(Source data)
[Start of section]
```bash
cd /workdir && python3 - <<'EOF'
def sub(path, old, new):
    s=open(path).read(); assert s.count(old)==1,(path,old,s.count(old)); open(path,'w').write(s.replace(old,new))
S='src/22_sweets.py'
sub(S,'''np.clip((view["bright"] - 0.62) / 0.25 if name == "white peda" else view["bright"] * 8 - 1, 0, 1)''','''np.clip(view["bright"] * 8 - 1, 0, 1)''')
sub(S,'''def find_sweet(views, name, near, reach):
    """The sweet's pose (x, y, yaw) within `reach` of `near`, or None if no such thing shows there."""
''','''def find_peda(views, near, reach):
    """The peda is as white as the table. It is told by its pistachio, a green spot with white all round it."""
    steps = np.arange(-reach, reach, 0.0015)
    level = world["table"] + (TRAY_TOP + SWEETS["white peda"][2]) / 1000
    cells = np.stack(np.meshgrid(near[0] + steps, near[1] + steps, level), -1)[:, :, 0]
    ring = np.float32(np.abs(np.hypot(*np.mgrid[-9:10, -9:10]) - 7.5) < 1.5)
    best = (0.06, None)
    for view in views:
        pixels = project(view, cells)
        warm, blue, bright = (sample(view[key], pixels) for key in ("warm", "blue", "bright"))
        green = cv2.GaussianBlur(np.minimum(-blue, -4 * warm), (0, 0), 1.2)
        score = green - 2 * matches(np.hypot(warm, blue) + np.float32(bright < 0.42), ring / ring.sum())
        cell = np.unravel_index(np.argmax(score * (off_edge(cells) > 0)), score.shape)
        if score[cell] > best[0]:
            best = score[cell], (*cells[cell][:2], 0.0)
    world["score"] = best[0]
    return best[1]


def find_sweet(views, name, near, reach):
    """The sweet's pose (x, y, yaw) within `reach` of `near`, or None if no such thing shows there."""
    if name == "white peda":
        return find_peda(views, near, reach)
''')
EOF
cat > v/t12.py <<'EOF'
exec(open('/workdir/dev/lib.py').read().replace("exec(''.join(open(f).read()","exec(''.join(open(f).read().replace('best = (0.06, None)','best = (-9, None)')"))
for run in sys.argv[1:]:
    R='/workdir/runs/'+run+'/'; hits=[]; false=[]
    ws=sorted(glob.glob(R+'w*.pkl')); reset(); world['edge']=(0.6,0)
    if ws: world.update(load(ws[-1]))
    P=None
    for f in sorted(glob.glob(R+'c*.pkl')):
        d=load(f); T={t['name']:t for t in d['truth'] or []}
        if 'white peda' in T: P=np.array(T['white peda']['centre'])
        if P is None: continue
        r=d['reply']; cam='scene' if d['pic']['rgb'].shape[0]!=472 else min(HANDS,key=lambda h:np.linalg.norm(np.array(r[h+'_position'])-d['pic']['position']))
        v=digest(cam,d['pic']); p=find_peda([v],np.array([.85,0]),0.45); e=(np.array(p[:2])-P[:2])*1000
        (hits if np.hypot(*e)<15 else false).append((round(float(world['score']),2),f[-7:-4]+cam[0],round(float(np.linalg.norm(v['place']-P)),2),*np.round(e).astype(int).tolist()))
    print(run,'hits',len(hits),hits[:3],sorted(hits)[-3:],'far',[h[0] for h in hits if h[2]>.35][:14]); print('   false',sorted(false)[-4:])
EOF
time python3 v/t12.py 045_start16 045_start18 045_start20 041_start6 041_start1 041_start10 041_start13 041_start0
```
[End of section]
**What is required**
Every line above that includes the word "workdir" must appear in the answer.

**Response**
cd /workdir && python3 - <<'EOF'
exec(open('/workdir/dev/lib.py').read().replace("exec(''.join(open(f).read()","exec(''.join(open(f).read().replace('best = (0.06, None)','best = (-9, None)')"))
    R='/workdir/runs/'+run+'/'; hits=[]; false=[]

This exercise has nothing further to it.